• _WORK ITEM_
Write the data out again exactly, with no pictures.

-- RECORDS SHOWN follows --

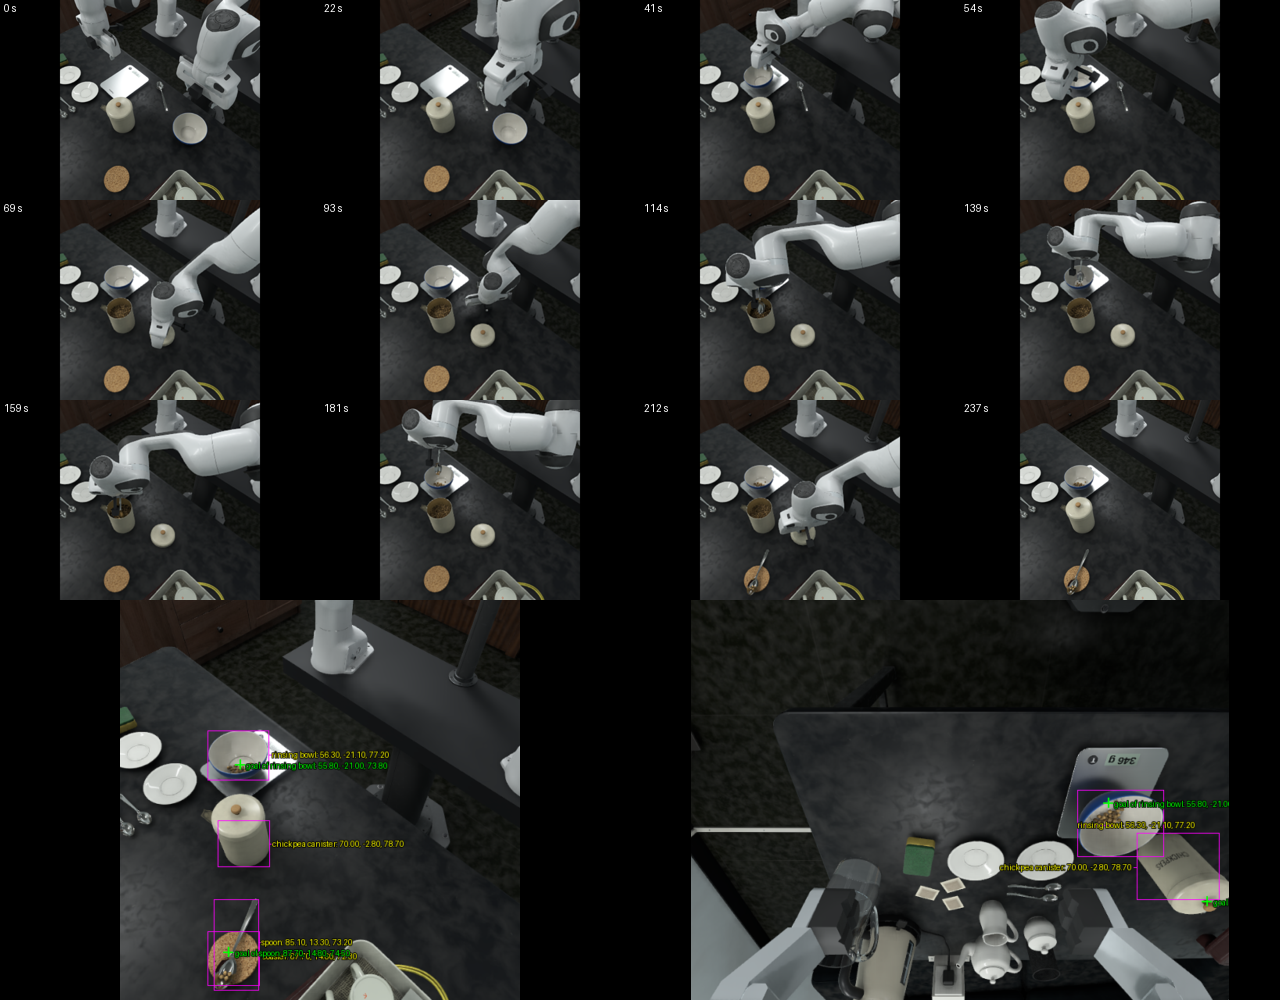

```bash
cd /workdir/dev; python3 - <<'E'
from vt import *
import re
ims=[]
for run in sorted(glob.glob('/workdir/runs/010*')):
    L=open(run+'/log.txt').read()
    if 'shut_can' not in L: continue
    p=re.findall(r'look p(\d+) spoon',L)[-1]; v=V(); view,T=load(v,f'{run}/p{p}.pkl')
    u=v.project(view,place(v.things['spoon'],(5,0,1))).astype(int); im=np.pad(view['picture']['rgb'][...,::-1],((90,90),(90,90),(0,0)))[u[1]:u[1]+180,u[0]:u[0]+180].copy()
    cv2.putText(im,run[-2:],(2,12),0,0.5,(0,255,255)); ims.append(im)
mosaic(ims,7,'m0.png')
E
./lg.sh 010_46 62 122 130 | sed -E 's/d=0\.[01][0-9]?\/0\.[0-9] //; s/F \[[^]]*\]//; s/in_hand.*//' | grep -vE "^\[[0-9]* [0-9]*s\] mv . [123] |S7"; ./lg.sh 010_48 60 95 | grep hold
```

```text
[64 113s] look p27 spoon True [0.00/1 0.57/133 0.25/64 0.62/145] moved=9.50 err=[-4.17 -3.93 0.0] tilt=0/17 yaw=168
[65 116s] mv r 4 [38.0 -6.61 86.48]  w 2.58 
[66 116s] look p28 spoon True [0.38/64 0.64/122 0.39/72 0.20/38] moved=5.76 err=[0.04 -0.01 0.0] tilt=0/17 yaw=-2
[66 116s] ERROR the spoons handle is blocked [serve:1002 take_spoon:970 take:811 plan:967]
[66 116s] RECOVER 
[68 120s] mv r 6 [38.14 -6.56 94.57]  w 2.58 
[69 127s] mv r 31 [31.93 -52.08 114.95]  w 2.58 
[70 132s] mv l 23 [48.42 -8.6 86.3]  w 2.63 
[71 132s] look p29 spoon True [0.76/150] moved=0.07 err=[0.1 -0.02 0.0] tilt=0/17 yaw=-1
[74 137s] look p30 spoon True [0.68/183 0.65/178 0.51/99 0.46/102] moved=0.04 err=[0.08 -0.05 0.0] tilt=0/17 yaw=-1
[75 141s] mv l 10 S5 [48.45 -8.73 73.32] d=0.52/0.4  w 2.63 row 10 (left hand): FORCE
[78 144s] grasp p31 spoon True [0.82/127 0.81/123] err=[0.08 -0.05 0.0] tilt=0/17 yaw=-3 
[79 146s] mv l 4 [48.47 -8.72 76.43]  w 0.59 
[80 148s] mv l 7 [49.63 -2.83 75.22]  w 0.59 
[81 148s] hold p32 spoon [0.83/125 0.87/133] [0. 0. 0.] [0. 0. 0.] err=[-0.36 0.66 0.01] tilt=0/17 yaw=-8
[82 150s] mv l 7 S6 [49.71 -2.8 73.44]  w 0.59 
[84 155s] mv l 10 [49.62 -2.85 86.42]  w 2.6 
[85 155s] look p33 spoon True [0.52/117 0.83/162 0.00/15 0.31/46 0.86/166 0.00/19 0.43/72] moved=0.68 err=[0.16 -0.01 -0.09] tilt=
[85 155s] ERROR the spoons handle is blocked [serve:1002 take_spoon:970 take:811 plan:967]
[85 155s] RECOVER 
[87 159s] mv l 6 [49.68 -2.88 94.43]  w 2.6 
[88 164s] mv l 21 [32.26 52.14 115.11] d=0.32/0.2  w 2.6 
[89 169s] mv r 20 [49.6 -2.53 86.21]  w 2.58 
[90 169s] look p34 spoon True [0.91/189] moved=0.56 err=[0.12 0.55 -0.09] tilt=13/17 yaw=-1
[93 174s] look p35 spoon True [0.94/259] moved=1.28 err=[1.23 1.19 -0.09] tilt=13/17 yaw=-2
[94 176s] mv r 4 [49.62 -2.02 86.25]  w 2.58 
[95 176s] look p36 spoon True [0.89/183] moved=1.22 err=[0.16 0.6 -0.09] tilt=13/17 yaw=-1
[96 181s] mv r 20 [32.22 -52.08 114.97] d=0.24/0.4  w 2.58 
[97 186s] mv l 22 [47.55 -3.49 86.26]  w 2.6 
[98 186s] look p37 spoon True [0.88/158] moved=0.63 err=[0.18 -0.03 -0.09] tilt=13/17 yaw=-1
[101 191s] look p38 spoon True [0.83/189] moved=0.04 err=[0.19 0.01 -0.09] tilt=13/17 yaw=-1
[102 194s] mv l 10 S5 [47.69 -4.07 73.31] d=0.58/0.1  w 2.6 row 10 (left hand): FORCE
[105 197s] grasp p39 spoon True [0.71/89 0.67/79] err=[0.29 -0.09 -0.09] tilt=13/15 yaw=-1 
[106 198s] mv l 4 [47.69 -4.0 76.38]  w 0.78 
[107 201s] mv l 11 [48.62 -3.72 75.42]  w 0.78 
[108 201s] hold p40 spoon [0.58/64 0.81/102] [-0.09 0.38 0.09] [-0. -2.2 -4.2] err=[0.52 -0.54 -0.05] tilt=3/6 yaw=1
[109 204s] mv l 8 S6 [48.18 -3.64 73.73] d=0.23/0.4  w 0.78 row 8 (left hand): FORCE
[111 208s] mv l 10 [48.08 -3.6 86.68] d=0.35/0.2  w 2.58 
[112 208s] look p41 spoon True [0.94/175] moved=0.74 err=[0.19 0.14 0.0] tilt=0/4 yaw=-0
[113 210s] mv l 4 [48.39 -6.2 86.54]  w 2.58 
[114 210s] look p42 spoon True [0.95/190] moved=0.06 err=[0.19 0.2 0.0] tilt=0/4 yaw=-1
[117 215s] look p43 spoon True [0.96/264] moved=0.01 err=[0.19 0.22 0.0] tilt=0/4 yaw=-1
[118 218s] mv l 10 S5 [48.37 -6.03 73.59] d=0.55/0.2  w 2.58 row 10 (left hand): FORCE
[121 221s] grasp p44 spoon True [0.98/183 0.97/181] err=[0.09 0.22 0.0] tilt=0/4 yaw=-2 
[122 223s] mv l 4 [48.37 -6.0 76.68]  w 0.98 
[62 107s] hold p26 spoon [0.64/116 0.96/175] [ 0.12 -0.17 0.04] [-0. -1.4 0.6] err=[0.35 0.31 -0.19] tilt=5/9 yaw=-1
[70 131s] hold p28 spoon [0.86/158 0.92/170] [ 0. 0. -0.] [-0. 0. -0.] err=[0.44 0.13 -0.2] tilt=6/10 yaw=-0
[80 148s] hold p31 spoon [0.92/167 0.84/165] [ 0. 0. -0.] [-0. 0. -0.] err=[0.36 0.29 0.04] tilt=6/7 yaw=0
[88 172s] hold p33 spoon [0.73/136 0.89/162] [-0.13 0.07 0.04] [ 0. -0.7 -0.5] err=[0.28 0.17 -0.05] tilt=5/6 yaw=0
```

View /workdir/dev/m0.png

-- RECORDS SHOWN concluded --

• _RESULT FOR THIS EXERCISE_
```bash
cd /workdir/dev; python3 - <<'E'
from vt import *
import re
ims=[]
for run in sorted(glob.glob('/workdir/runs/010*')):
    L=open(run+'/log.txt').read()
    if 'shut_can' not in L: continue
    p=re.findall(r'look p(\d+) spoon',L)[-1]; v=V(); view,T=load(v,f'{run}/p{p}.pkl')
    u=v.project(view,place(v.things['spoon'],(5,0,1))).astype(int); im=np.pad(view['picture']['rgb'][...,::-1],((90,90),(90,90),(0,0)))[u[1]:u[1]+180,u[0]:u[0]+180].copy()
    cv2.putText(im,run[-2:],(2,12),0,0.5,(0,255,255)); ims.append(im)
mosaic(ims,7,'m0.png')
E
./lg.sh 010_46 62 122 130 | sed -E 's/d=0\.[01][0-9]?\/0\.[0-9] //; s/F \[[^]]*\]//; s/in_hand.*//' | grep -vE "^\[[0-9]* [0-9]*s\] mv . [123] |S7"; ./lg.sh 010_48 60 95 | grep hold
```

```text
[64 113s] look p27 spoon True [0.00/1 0.57/133 0.25/64 0.62/145] moved=9.50 err=[-4.17 -3.93 0.0] tilt=0/17 yaw=168
[65 116s] mv r 4 [38.0 -6.61 86.48]  w 2.58 
[66 116s] look p28 spoon True [0.38/64 0.64/122 0.39/72 0.20/38] moved=5.76 err=[0.04 -0.01 0.0] tilt=0/17 yaw=-2
[66 116s] ERROR the spoons handle is blocked [serve:1002 take_spoon:970 take:811 plan:967]
[66 116s] RECOVER 
[68 120s] mv r 6 [38.14 -6.56 94.57]  w 2.58 
[69 127s] mv r 31 [31.93 -52.08 114.95]  w 2.58 
[70 132s] mv l 23 [48.42 -8.6 86.3]  w 2.63 
[71 132s] look p29 spoon True [0.76/150] moved=0.07 err=[0.1 -0.02 0.0] tilt=0/17 yaw=-1
[74 137s] look p30 spoon True [0.68/183 0.65/178 0.51/99 0.46/102] moved=0.04 err=[0.08 -0.05 0.0] tilt=0/17 yaw=-1
[75 141s] mv l 10 S5 [48.45 -8.73 73.32] d=0.52/0.4  w 2.63 row 10 (left hand): FORCE
[78 144s] grasp p31 spoon True [0.82/127 0.81/123] err=[0.08 -0.05 0.0] tilt=0/17 yaw=-3 
[79 146s] mv l 4 [48.47 -8.72 76.43]  w 0.59 
[80 148s] mv l 7 [49.63 -2.83 75.22]  w 0.59 
[81 148s] hold p32 spoon [0.83/125 0.87/133] [0. 0. 0.] [0. 0. 0.] err=[-0.36 0.66 0.01] tilt=0/17 yaw=-8
[82 150s] mv l 7 S6 [49.71 -2.8 73.44]  w 0.59 
[84 155s] mv l 10 [49.62 -2.85 86.42]  w 2.6 
[85 155s] look p33 spoon True [0.52/117 0.83/162 0.00/15 0.31/46 0.86/166 0.00/19 0.43/72] moved=0.68 err=[0.16 -0.01 -0.09] tilt=
[85 155s] ERROR the spoons handle is blocked [serve:1002 take_spoon:970 take:811 plan:967]
[85 155s] RECOVER 
[87 159s] mv l 6 [49.68 -2.88 94.43]  w 2.6 
[88 164s] mv l 21 [32.26 52.14 115.11] d=0.32/0.2  w 2.6 
[89 169s] mv r 20 [49.6 -2.53 86.21]  w 2.58 
[90 169s] look p34 spoon True [0.91/189] moved=0.56 err=[0.12 0.55 -0.09] tilt=13/17 yaw=-1
[93 174s] look p35 spoon True [0.94/259] moved=1.28 err=[1.23 1.19 -0.09] tilt=13/17 yaw=-2
[94 176s] mv r 4 [49.62 -2.02 86.25]  w 2.58 
[95 176s] look p36 spoon True [0.89/183] moved=1.22 err=[0.16 0.6 -0.09] tilt=13/17 yaw=-1
[96 181s] mv r 20 [32.22 -52.08 114.97] d=0.24/0.4  w 2.58 
[97 186s] mv l 22 [47.55 -3.49 86.26]  w 2.6 
[98 186s] look p37 spoon True [0.88/158] moved=0.63 err=[0.18 -0.03 -0.09] tilt=13/17 yaw=-1
[101 191s] look p38 spoon True [0.83/189] moved=0.04 err=[0.19 0.01 -0.09] tilt=13/17 yaw=-1
[102 194s] mv l 10 S5 [47.69 -4.07 73.31] d=0.58/0.1  w 2.6 row 10 (left hand): FORCE
[105 197s] grasp p39 spoon True [0.71/89 0.67/79] err=[0.29 -0.09 -0.09] tilt=13/15 yaw=-1 
[106 198s] mv l 4 [47.69 -4.0 76.38]  w 0.78 
[107 201s] mv l 11 [48.62 -3.72 75.42]  w 0.78 
[108 201s] hold p40 spoon [0.58/64 0.81/102] [-0.09 0.38 0.09] [-0. -2.2 -4.2] err=[0.52 -0.54 -0.05] tilt=3/6 yaw=1
[109 204s] mv l 8 S6 [48.18 -3.64 73.73] d=0.23/0.4  w 0.78 row 8 (left hand): FORCE
[111 208s] mv l 10 [48.08 -3.6 86.68] d=0.35/0.2  w 2.58 
[112 208s] look p41 spoon True [0.94/175] moved=0.74 err=[0.19 0.14 0.0] tilt=0/4 yaw=-0
[113 210s] mv l 4 [48.39 -6.2 86.54]  w 2.58 
[114 210s] look p42 spoon True [0.95/190] moved=0.06 err=[0.19 0.2 0.0] tilt=0/4 yaw=-1
[117 215s] look p43 spoon True [0.96/264] moved=0.01 err=[0.19 0.22 0.0] tilt=0/4 yaw=-1
[118 218s] mv l 10 S5 [48.37 -6.03 73.59] d=0.55/0.2  w 2.58 row 10 (left hand): FORCE
[121 221s] grasp p44 spoon True [0.98/183 0.97/181] err=[0.09 0.22 0.0] tilt=0/4 yaw=-2 
[122 223s] mv l 4 [48.37 -6.0 76.68]  w 0.98 
[62 107s] hold p26 spoon [0.64/116 0.96/175] [ 0.12 -0.17 0.04] [-0. -1.4 0.6] err=[0.35 0.31 -0.19] tilt=5/9 yaw=-1
[70 131s] hold p28 spoon [0.86/158 0.92/170] [ 0. 0. -0.] [-0. 0. -0.] err=[0.44 0.13 -0.2] tilt=6/10 yaw=-0
[80 148s] hold p31 spoon [0.92/167 0.84/165] [ 0. 0. -0.] [-0. 0. -0.] err=[0.36 0.29 0.04] tilt=6/7 yaw=0
[88 172s] hold p33 spoon [0.73/136 0.89/162] [-0.13 0.07 0.04] [ 0. -0.7 -0.5] err=[0.28 0.17 -0.05] tilt=5/6 yaw=0
```

View /workdir/dev/m0.png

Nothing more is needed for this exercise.